If I have a box that has 8 sides. Each of the sides has a different picture. How many configurations can there be if there are 8 different pictures, no repeats? (Not counting the different orientations the pictures may have).

Can someone help me figure this out please?

Thank you

Most boxes have six sides, if the top and bottom are counted as sides. If they are not, is the box octagonal? If they are is the box a hexagon? Where are the pictures? On the outside, inside, top, bottom ? You need to provide mor information for me to hazard a guess of any sort.

I'm just as confused as frankvan about the given problem. If this is about the possible shapes of a convex (or concave?) polyhedron with 8 faces, then more info is needed.

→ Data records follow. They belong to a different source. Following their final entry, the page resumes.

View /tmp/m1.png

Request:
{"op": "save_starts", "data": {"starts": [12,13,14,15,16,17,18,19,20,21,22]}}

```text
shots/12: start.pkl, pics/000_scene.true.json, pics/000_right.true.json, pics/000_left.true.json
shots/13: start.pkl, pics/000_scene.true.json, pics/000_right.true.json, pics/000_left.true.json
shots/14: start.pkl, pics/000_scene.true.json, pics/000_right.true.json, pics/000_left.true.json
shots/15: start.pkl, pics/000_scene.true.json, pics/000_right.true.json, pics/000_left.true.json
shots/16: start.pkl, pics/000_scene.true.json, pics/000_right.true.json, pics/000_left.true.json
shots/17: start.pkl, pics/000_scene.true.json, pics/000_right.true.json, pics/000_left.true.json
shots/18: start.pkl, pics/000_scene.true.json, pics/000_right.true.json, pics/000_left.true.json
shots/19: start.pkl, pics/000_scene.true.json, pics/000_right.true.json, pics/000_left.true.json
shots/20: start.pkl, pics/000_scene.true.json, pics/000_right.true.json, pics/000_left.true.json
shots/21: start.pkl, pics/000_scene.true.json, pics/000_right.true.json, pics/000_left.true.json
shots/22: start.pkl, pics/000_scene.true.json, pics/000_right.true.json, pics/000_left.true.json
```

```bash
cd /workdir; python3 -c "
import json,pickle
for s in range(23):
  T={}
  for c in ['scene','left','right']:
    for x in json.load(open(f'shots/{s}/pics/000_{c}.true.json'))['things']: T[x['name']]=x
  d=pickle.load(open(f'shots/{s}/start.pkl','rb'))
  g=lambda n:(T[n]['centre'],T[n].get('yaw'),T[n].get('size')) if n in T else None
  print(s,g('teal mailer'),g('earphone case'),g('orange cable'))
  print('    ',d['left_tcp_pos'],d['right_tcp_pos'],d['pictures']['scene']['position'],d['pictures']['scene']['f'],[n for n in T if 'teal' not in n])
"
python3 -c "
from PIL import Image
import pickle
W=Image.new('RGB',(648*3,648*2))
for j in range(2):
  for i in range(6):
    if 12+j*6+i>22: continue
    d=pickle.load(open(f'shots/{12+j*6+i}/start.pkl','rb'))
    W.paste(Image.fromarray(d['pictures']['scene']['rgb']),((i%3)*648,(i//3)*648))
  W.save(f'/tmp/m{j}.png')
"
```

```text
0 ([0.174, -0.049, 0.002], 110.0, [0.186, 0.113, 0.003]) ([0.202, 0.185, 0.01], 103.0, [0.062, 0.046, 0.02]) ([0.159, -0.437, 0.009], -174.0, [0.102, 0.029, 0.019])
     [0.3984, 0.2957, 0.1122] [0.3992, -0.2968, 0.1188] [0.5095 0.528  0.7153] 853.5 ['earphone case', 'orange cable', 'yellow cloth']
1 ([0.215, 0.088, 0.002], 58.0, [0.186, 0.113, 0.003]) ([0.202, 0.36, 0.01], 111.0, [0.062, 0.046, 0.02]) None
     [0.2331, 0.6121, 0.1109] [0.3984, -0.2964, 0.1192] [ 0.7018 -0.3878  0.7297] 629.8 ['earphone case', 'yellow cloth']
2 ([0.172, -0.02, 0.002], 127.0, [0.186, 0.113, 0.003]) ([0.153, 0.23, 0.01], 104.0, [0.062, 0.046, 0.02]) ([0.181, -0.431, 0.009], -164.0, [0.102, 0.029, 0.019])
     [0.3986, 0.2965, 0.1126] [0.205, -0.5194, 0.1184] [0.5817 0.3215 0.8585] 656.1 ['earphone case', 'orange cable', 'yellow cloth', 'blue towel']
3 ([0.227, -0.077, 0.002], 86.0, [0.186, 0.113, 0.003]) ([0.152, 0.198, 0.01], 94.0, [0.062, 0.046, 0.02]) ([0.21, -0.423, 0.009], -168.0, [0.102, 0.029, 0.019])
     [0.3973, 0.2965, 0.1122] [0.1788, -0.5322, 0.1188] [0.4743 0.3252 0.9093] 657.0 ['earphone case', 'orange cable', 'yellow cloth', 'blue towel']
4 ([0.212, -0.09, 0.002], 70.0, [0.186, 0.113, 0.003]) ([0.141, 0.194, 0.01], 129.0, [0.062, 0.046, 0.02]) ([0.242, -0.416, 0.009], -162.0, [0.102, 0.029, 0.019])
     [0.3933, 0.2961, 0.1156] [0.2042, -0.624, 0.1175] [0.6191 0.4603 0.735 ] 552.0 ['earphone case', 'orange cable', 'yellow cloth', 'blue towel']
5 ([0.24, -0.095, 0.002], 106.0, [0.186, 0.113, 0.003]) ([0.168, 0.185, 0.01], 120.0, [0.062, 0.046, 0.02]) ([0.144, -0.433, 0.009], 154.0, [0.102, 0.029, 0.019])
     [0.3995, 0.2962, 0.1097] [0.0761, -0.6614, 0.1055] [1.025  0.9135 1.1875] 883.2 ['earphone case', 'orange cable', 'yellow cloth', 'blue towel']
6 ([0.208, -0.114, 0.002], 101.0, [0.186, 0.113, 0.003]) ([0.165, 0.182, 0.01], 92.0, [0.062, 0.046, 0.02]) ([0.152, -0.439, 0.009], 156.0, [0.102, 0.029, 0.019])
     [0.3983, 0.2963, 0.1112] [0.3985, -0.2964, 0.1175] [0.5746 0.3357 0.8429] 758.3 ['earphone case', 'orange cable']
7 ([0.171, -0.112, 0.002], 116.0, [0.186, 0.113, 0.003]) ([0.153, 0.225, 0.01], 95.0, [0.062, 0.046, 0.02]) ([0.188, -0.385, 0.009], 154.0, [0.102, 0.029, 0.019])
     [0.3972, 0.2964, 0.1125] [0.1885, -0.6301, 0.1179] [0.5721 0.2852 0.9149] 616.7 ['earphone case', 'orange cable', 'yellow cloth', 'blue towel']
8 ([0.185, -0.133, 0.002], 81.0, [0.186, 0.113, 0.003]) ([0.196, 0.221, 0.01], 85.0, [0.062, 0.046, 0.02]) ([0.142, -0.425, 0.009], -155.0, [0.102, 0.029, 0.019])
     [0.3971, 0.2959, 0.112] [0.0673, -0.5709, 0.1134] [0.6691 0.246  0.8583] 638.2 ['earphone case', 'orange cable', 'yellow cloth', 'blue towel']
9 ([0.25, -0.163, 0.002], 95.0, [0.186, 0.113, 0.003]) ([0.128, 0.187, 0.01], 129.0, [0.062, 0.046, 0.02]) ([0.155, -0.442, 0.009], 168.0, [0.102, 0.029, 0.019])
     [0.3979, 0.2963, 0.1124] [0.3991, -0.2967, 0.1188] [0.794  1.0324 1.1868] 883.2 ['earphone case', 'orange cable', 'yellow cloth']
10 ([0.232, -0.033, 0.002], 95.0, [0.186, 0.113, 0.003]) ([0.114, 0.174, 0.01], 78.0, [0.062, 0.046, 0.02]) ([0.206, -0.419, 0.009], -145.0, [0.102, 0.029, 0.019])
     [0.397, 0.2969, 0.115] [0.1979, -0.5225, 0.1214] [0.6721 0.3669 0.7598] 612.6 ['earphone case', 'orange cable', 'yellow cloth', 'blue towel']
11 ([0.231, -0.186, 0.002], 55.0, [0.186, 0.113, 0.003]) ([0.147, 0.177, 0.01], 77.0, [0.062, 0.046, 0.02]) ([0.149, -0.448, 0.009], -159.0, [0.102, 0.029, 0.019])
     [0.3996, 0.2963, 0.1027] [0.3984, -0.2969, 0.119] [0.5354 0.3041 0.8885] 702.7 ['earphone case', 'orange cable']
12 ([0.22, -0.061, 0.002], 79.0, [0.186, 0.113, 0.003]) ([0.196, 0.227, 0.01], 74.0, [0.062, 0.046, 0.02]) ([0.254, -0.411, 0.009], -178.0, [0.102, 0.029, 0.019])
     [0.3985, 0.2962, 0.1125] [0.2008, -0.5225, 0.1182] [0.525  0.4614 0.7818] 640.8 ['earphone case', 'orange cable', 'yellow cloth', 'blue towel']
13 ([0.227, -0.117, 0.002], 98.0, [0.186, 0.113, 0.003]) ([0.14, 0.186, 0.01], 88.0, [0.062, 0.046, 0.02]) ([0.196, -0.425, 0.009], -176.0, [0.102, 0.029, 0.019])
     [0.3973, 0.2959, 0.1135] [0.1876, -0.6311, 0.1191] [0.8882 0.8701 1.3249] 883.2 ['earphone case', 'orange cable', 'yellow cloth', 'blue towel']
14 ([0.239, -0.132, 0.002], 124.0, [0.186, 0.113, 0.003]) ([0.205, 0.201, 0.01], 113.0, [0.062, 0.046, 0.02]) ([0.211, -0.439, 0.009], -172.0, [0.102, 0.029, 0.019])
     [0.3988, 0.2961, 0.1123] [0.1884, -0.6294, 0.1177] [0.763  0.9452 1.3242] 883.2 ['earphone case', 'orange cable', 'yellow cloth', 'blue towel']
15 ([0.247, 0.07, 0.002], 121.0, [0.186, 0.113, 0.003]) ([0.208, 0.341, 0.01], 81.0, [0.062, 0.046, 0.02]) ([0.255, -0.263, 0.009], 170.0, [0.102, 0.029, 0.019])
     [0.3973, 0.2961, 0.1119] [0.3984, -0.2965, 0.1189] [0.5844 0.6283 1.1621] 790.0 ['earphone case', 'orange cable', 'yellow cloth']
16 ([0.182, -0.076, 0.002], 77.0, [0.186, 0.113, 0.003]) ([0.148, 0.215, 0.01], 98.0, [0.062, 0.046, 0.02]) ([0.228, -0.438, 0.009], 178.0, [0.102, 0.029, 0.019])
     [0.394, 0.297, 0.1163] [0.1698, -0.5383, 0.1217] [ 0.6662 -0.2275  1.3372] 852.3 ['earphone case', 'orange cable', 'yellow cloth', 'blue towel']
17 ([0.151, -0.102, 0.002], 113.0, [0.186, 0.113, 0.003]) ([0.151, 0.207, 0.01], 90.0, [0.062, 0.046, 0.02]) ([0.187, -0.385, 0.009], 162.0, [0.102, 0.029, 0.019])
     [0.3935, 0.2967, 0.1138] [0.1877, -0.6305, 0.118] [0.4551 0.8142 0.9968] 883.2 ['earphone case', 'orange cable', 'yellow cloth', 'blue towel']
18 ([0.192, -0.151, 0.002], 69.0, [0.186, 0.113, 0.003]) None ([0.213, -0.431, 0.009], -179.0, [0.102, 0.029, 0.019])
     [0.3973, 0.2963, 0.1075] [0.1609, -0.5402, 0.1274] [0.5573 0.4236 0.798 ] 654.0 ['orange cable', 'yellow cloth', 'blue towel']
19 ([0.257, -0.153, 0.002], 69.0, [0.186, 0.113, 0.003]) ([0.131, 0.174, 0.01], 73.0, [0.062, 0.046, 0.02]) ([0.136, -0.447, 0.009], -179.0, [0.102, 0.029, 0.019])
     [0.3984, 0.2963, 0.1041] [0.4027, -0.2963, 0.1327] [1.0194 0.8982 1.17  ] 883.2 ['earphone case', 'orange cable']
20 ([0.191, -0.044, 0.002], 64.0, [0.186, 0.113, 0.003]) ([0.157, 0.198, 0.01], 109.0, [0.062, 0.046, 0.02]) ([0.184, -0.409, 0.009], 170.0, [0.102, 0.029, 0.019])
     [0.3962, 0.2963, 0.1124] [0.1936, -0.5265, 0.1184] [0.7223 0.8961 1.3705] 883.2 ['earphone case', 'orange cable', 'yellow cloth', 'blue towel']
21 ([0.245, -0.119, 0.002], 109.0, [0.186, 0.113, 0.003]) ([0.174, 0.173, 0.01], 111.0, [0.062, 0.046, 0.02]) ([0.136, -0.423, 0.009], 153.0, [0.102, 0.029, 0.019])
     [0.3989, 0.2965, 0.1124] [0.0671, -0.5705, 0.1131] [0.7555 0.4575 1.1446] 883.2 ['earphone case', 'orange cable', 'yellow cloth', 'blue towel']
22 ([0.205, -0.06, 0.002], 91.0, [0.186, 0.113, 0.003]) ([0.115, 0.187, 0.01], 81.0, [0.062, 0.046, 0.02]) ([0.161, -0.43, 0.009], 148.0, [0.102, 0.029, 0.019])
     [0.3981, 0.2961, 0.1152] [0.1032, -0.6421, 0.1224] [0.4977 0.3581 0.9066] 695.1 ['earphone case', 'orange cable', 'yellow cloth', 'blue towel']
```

On the other hand, if this is about a box with pictures on 8 sides, ignoring the top and bottom, then it is equivalent to asking how many distinct ways 8 guests may be seated at a round dinner table, not counting rotations of the table. The answer is 7! (7-factorial) = 7*6*...*2*1 = 5,040.

umn, technically it is n factorial
i.e. 8!
= 8x7x6x5x4x3x2x1

but do explain
how did the two extra sides enter into a cuboid or cube>?

or is it that one of the lengths is divided into two halves?
so eight separate slabs result for the pictures to be pasted on??

Are the sides otherwise distinguishable? I would guess they are not, in which case the answer would be less than 8-factorial (how much less, I'm not sure).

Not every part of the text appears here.